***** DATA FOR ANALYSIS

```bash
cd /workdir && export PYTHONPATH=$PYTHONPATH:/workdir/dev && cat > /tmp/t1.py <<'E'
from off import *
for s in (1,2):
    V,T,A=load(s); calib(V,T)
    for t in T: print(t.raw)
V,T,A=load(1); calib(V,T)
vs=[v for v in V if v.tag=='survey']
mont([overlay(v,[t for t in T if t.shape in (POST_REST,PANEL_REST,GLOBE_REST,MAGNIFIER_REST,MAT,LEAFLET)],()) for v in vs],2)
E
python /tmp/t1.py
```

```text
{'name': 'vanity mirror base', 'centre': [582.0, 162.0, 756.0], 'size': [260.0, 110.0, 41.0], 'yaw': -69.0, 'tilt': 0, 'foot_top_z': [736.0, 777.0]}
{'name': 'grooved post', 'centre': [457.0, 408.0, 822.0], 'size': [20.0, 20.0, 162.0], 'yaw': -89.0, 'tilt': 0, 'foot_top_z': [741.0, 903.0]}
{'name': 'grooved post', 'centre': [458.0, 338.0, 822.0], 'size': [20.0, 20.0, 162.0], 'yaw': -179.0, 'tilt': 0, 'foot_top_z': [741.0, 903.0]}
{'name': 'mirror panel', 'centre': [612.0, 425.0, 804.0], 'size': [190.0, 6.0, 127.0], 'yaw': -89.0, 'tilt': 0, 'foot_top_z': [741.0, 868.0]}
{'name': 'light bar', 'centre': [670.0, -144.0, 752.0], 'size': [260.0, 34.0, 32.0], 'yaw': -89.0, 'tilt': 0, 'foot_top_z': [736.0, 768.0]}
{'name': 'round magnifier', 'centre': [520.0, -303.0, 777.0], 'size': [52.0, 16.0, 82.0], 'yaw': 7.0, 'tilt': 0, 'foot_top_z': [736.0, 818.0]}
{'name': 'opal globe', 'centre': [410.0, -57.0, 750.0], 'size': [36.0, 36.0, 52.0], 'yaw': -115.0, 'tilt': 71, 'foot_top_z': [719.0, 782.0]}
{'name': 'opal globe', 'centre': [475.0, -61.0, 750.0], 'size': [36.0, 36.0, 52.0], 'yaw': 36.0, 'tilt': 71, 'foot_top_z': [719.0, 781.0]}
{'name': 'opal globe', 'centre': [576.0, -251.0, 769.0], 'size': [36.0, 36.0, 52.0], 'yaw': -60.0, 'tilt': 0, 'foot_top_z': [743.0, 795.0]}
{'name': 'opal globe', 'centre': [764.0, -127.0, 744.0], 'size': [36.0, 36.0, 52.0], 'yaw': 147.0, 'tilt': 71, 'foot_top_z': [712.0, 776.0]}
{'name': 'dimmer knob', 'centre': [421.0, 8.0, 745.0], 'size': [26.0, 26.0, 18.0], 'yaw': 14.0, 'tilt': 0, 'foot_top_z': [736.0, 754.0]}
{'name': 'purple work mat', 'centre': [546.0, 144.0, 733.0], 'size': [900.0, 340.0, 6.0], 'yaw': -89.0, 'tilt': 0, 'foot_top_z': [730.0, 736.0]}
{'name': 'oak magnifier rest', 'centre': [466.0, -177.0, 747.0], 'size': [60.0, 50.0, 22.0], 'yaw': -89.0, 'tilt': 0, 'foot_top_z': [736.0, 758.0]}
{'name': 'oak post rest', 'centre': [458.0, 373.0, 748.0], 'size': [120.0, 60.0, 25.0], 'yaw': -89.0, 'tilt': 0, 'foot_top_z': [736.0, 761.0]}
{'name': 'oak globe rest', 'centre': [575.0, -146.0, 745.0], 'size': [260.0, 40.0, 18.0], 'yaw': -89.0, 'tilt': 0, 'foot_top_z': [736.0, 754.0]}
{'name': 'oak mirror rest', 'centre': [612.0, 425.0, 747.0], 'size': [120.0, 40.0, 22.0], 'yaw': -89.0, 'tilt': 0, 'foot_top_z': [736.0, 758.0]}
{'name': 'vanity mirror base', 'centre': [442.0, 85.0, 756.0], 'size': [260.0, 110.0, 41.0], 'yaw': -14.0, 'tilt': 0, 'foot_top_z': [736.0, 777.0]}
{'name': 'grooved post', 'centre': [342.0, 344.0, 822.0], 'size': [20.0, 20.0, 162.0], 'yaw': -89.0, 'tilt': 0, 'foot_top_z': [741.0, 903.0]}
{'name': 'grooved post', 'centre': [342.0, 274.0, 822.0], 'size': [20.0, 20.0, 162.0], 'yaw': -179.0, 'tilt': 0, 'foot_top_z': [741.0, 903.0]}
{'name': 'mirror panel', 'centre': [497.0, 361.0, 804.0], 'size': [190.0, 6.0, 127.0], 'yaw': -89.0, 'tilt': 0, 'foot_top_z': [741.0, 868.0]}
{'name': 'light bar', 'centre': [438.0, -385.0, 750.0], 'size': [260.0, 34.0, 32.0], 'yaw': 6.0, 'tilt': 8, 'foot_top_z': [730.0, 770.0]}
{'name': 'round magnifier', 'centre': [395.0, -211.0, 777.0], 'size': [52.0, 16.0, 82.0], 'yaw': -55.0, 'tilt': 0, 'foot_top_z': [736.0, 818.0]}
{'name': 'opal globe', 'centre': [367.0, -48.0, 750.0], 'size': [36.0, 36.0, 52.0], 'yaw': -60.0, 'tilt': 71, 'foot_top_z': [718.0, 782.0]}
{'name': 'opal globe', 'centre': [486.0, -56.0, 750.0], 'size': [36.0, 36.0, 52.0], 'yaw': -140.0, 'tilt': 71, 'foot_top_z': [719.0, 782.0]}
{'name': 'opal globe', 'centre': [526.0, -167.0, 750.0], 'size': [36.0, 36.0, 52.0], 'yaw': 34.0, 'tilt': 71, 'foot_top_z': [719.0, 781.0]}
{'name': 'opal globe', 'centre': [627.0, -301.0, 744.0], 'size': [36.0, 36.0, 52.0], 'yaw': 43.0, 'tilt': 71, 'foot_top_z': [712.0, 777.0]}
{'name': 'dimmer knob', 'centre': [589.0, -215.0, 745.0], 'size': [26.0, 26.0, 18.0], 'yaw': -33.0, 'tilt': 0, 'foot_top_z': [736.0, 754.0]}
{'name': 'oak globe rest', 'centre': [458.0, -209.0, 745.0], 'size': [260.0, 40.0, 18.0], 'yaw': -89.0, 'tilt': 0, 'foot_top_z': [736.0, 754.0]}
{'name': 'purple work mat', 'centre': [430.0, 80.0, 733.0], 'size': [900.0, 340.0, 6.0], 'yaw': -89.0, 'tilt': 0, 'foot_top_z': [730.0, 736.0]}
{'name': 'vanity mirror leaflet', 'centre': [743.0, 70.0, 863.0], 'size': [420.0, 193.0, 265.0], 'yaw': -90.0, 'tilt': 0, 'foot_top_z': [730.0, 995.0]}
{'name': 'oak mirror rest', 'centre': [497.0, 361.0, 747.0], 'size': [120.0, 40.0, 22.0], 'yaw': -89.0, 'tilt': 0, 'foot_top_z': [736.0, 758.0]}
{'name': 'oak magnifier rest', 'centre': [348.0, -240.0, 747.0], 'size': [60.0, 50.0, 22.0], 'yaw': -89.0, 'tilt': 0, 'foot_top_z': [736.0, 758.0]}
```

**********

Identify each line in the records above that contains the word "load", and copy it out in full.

    V,T,A=load(s); calib(V,T)
V,T,A=load(1); calib(V,T)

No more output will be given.